Friday, August 5, 2011

A Family Coming Together

Most families have colorful stories that get passed down from one generation to the next.  In my family, there is the one about my great-grandmother who allegedly crossed the Arkansas River in a covered wagon as a baby, across the frozen river. No bridge was available, or so the story goes.

Then there's the other one we can't authenticate, due to conflicting census records (according to my brother, the family genealogy geek) that says my great-great grandmother's father was a native American Indian (tribe unknown) who took his wife's name after marriage (John Kelly) and who disappeared at some point and was believed to have been murdered by a pair of "maiden aunts."  Nobody is really sure whose aunts they were, but they apparently then raised my great-great grandmother.

This comes to mind because that segment of my family, descended through the Hardin lineage, will come together again in September for our annual family reunion.  This year, in addition to barbecue, gossip, and photo-taking, we plan to produce a family cookbook, complete with recipes, photos, history, and anecdotes.  None of us is getting any younger, and in fact, everyone from my grandparents' generation is gone, with just one exception, so before we lose any more history (or memory), it's time to start documenting.

The project started as a simple collection of recipes, but my cousin Sharon was unable to generate much enthusiasm.  Then last year I foolishly volunteered to coordinate.  Now that I have started to seriously think about it, and after reading this great article about reunions and family history by the legendary former Post-Dispatch writer and editor (and now Beacon editor) Robert Duffy, it has become something else.  Something bigger and, admittedly, much more ambitious.

There are stories I think we need to tell, both the ones we can't substantiate and those we heard firsthand.  My grandmother really did pick cotton during the depression, and she did so with the most recent baby (she had five) nearby so she could nurse if the baby needed her.

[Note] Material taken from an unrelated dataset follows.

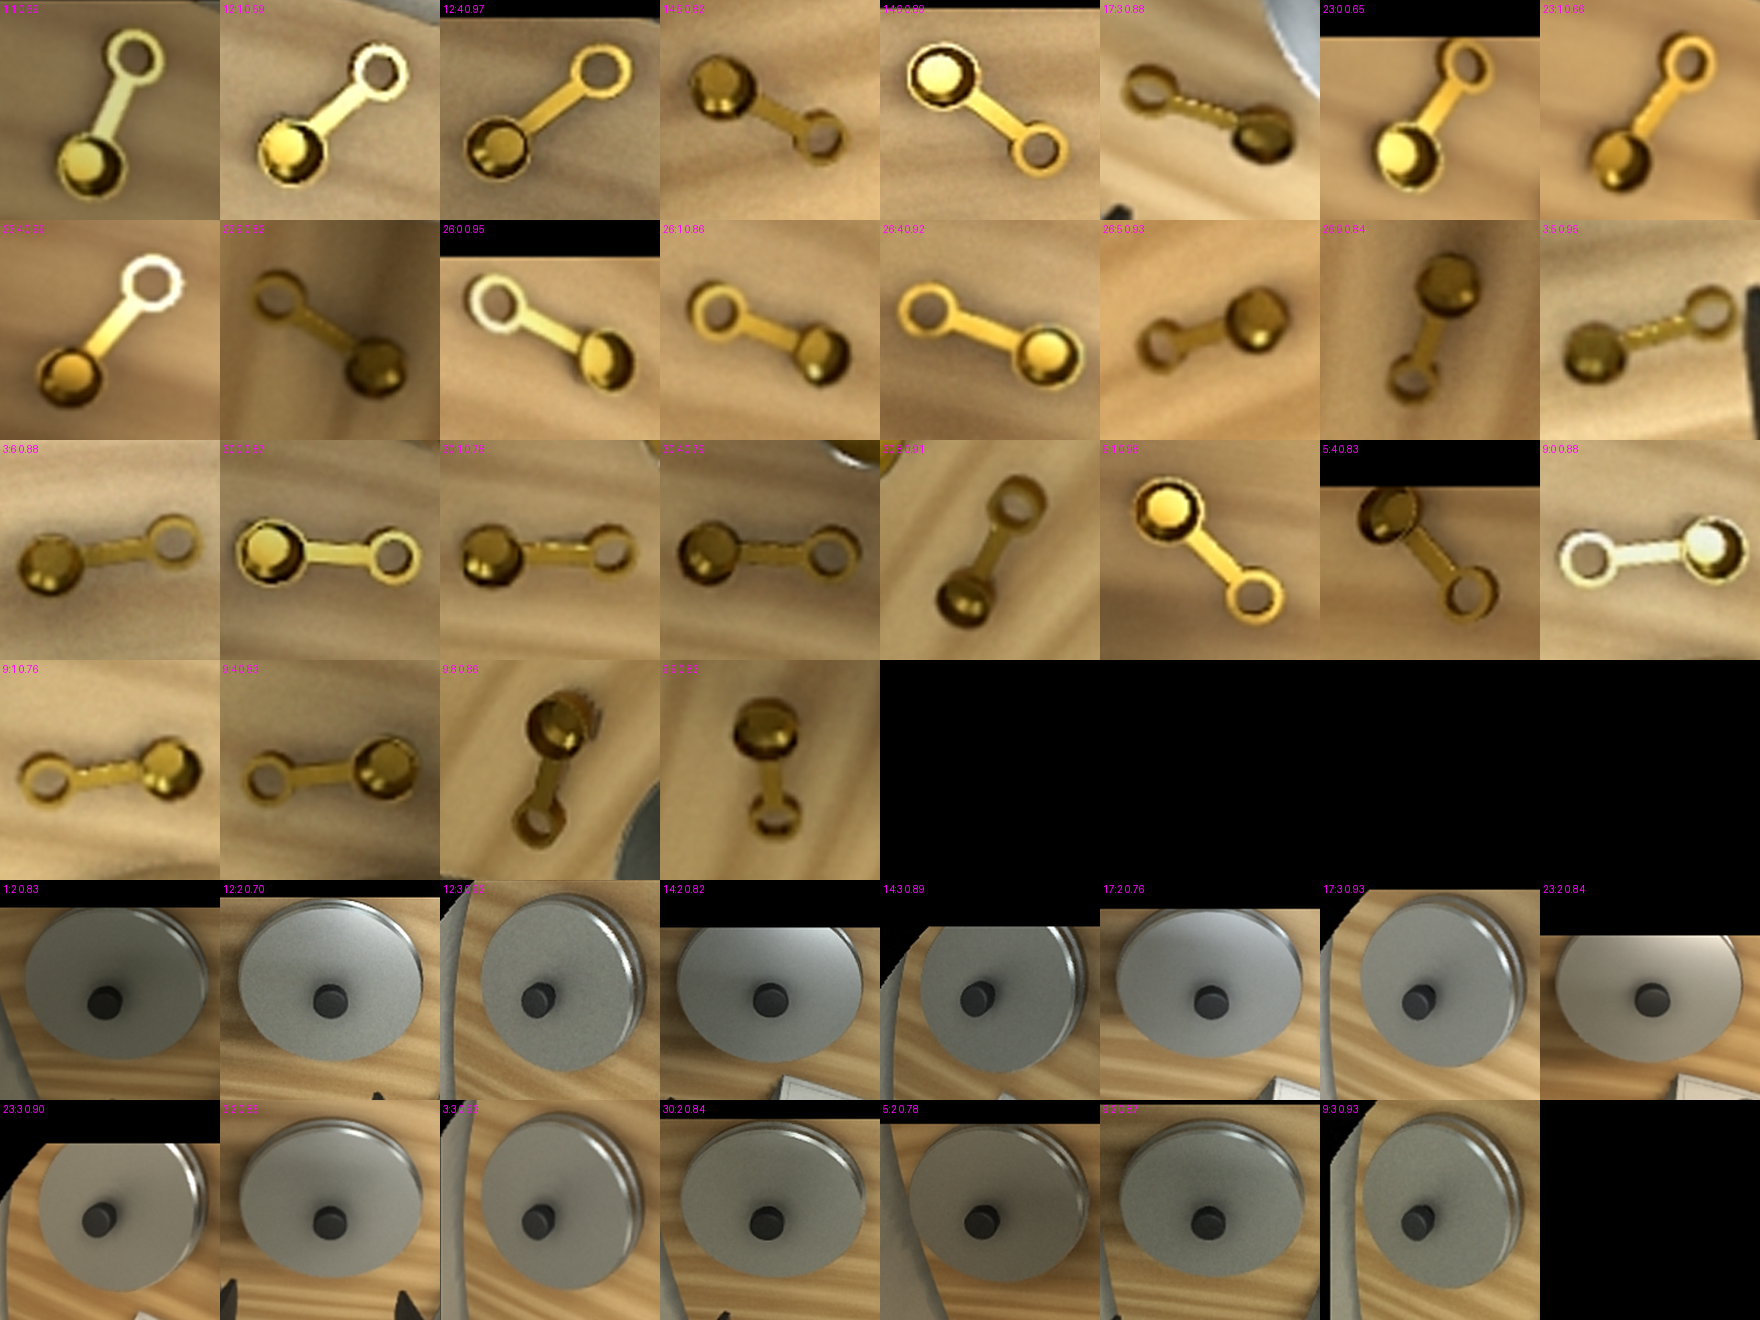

My grandmother also repeated eighth grade, not because she was held back, but because there was no high school and she wanted to stay in school. As the first-ever college graduate in my family, that story in particular always brings tears to my eyes.

Our family is both better educated and more affluent than it was 50 years ago, which means that much like other families, we are increasingly spread out.  Most reunions see only a smattering of each generation of each branch.  Every time I go, however, I am astonished at how many children under the age of 10 there are to whom I am genetically related.

For the past four years, my daughter has been away at college and unable to attend so this will be her first one in as many years.  She will be bored.  She will beg me to leave after an hour.  She has better things to do (I can hear already).  No doubt she is right.  She and her sibling did not grow up in as close proximity to my maternal family as I did.  As kids, my siblings and I spent summer vacations hanging out with cousins, aunts and uncles, and grandparents.  We went to the homes of second cousins for family get-togethers fairly often. We had about 15 first cousins.  My kids have two (on my side).

Someday, there will no longer be a sufficient number of people left who are interested enough to go to all the trouble of organizing this huge event we call the annual Hardin Family Reunion (named for my maternal great-grandmother, Laura Jane Hardin).  It is already a shadow of its former self.  Someday, too, my children will be older and they may have kids and grandkids who may have questions about their heritage.  I'm hoping the Hardin Family History and Recipe Book will be there to help, so that they too can hear the story about the maiden aunts and the Indian named John.